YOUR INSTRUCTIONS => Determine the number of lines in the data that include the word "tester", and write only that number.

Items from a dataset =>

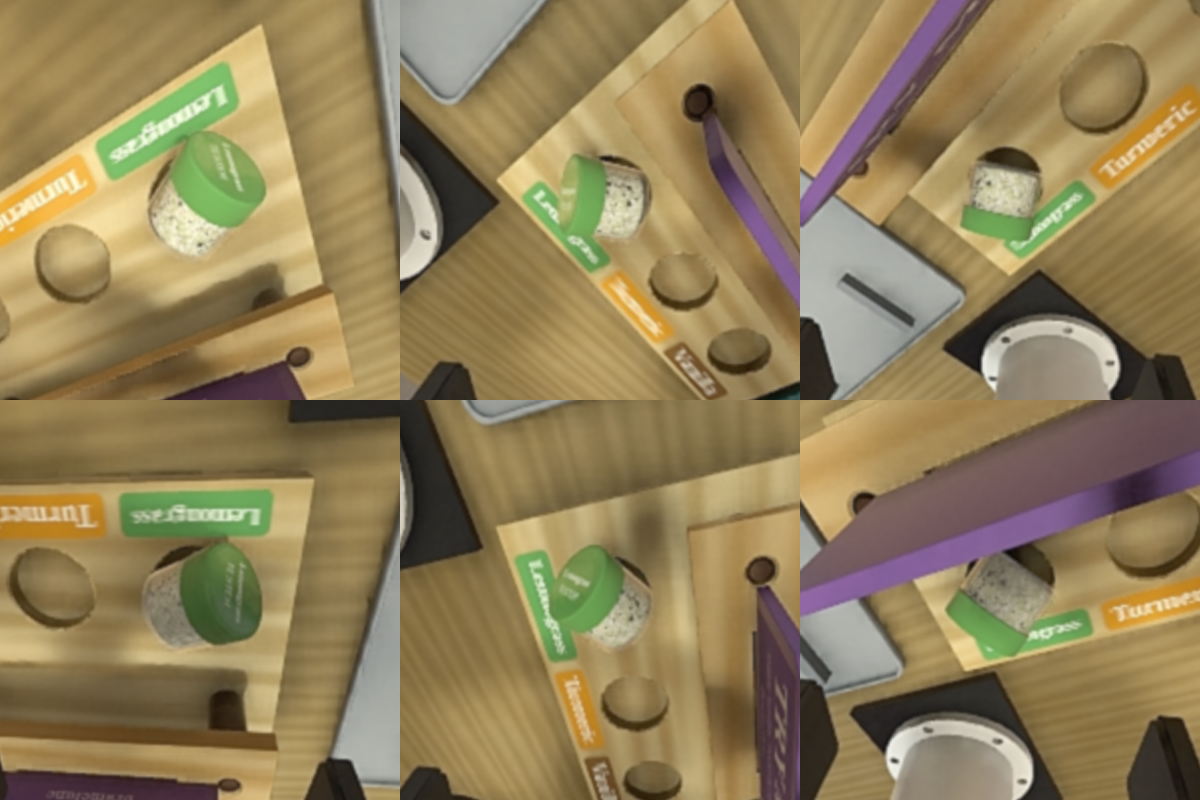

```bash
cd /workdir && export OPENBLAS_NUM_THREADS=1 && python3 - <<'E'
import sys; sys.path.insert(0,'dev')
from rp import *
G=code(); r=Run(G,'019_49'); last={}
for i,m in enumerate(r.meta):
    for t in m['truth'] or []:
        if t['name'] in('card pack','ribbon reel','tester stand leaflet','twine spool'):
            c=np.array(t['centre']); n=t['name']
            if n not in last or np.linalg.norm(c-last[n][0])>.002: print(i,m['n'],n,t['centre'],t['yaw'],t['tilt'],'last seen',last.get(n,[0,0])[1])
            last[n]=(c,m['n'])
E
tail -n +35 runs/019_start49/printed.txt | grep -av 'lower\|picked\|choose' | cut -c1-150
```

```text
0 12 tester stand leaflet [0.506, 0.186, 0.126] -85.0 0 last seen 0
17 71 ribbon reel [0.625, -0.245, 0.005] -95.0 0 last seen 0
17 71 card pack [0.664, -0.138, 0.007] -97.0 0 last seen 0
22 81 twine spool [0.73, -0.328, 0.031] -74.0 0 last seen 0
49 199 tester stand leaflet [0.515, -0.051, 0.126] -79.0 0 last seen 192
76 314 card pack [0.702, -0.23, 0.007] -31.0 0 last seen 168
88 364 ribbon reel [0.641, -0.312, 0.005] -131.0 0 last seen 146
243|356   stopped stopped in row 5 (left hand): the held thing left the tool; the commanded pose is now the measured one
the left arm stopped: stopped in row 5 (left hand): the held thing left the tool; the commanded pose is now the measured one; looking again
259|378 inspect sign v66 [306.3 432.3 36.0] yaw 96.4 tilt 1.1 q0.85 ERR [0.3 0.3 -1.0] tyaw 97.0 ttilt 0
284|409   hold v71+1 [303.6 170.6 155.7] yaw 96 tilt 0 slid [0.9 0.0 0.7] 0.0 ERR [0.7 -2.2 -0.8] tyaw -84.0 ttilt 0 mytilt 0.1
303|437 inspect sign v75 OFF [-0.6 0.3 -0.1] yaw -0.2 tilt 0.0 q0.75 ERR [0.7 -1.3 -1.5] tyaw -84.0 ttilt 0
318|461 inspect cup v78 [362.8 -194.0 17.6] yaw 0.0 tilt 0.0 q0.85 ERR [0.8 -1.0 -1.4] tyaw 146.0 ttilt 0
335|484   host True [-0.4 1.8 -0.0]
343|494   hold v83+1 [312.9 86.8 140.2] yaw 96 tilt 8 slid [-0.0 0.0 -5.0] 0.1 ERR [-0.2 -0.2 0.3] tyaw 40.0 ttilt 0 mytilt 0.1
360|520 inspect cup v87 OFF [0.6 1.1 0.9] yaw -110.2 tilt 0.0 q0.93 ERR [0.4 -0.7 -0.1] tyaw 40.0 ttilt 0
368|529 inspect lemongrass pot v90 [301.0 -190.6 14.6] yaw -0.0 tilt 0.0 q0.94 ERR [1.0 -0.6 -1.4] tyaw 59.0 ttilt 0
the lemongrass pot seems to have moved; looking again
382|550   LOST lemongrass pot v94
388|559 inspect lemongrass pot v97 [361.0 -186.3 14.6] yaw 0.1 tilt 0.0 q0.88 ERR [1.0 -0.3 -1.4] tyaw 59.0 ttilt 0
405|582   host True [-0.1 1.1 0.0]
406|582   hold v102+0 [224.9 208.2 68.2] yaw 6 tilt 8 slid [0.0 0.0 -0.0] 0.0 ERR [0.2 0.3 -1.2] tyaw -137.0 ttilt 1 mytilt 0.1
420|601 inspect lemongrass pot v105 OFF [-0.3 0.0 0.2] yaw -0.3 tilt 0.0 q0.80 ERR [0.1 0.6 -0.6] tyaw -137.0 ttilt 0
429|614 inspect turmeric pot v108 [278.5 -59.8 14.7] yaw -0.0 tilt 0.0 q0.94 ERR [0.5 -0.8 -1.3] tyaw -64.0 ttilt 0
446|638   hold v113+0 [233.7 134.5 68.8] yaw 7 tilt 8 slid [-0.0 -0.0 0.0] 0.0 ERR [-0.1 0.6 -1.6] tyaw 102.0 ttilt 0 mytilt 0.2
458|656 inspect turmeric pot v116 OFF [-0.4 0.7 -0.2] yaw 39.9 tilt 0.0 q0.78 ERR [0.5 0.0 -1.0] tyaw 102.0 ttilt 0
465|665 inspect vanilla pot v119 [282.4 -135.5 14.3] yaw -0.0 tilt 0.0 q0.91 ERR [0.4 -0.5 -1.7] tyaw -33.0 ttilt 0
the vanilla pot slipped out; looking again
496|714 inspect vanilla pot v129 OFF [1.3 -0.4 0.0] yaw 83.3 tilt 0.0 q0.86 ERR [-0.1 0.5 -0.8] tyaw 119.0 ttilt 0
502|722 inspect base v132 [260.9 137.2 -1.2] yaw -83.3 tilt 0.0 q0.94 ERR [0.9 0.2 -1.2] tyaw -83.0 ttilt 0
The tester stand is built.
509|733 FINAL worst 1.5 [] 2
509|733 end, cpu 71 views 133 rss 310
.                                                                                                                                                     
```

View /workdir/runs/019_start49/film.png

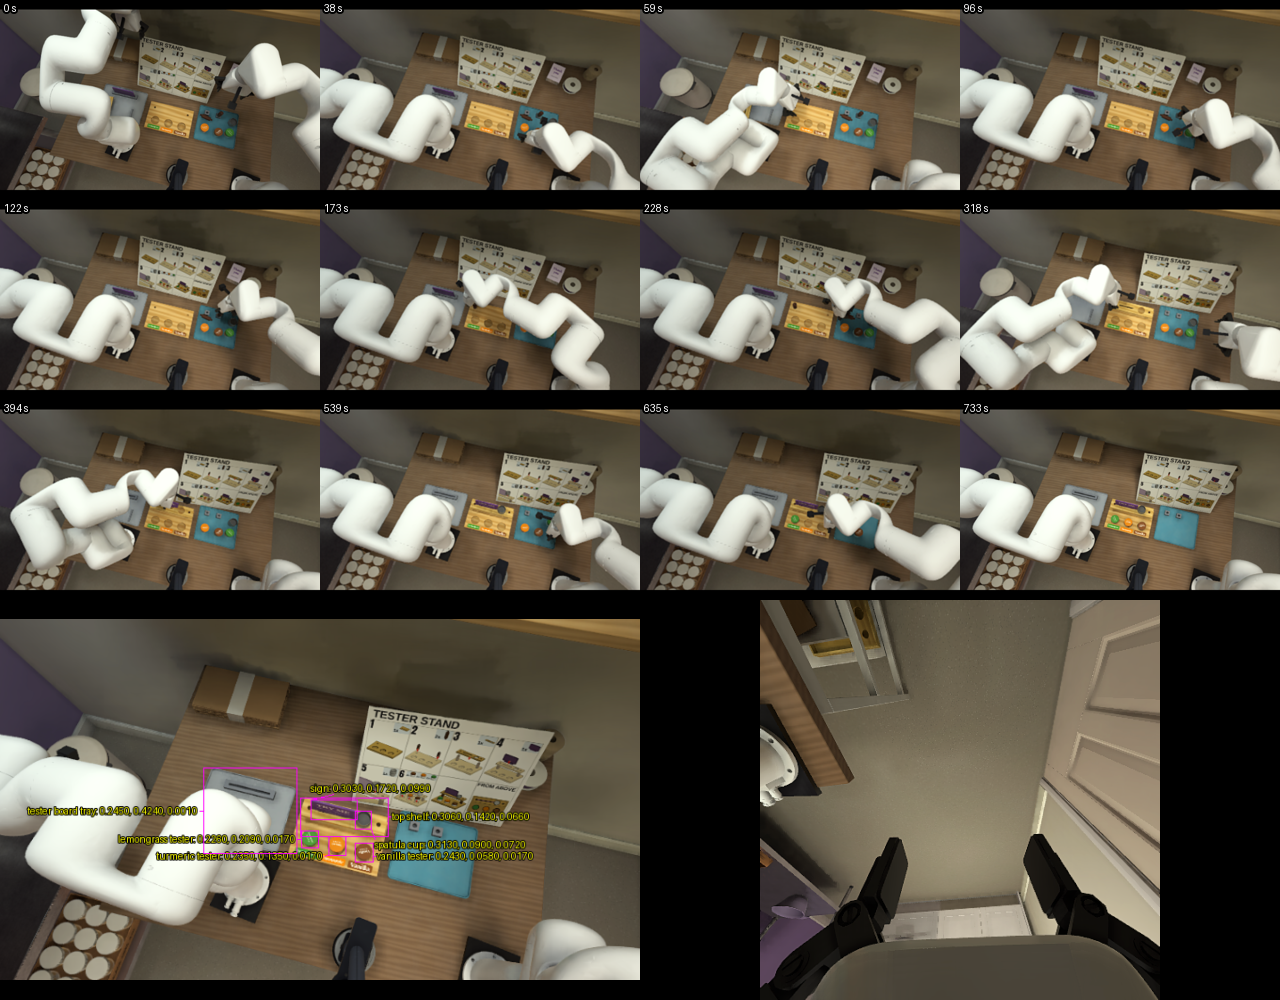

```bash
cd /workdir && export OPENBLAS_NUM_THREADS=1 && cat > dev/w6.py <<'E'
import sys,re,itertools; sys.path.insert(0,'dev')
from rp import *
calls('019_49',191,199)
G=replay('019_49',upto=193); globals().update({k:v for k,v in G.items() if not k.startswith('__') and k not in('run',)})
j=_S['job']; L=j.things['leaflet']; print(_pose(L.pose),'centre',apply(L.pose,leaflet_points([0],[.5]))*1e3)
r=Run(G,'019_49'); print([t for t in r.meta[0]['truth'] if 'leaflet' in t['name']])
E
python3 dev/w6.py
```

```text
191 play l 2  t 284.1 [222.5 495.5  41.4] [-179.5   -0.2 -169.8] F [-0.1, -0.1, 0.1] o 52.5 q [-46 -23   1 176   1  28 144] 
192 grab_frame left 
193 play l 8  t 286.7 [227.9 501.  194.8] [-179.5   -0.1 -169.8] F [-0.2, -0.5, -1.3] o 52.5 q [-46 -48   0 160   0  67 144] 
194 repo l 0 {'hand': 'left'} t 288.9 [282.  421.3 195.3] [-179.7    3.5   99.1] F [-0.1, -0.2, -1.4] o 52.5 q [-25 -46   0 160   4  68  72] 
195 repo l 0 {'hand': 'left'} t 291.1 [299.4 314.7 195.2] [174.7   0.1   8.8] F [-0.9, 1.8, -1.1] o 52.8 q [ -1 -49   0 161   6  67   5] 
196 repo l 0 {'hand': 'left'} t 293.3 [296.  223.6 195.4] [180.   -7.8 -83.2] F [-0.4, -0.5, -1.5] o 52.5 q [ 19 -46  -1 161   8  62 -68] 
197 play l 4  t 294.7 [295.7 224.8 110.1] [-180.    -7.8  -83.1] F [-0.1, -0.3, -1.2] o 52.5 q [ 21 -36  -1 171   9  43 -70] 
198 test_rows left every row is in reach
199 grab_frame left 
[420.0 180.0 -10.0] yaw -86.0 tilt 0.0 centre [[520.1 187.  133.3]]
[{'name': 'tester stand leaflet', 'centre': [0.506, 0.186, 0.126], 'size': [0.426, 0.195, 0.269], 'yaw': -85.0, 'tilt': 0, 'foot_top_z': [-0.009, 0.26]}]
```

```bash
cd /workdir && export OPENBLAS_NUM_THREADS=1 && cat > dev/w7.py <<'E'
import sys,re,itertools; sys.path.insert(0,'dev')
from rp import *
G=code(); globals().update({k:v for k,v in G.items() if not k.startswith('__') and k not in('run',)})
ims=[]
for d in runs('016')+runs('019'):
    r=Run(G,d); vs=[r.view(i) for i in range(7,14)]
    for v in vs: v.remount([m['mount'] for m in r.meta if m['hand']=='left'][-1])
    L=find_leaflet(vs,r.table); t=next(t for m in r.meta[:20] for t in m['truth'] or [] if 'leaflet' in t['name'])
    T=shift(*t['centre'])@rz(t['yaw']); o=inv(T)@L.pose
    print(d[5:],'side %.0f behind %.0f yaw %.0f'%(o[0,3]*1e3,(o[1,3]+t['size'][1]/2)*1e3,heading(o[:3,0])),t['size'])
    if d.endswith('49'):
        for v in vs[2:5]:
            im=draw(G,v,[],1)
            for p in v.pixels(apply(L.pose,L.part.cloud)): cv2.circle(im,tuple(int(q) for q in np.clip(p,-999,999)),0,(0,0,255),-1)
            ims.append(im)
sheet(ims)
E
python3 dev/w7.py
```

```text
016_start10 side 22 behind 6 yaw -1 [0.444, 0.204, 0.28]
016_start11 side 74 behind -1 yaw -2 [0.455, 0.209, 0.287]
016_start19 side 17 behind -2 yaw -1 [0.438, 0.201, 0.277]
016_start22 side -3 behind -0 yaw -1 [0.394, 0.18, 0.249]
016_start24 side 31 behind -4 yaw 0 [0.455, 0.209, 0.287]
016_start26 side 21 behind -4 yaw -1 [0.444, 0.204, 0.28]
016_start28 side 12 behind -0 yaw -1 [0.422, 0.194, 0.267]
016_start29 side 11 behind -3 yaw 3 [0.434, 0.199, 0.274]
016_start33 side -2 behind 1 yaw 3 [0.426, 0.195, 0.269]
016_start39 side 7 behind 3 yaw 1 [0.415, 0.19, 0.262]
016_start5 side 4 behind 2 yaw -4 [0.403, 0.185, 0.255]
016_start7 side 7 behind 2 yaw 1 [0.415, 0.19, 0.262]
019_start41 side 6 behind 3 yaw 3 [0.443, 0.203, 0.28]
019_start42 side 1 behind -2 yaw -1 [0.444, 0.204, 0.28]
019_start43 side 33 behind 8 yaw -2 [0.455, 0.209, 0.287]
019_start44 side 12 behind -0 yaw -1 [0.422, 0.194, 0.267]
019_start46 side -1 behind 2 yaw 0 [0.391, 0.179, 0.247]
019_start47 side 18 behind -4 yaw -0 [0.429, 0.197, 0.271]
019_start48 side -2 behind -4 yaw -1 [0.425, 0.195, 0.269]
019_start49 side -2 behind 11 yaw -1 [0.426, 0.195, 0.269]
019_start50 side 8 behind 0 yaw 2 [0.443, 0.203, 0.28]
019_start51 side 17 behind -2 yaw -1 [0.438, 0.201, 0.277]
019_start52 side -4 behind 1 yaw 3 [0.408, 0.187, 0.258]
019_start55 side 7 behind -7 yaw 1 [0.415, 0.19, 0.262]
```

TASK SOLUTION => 5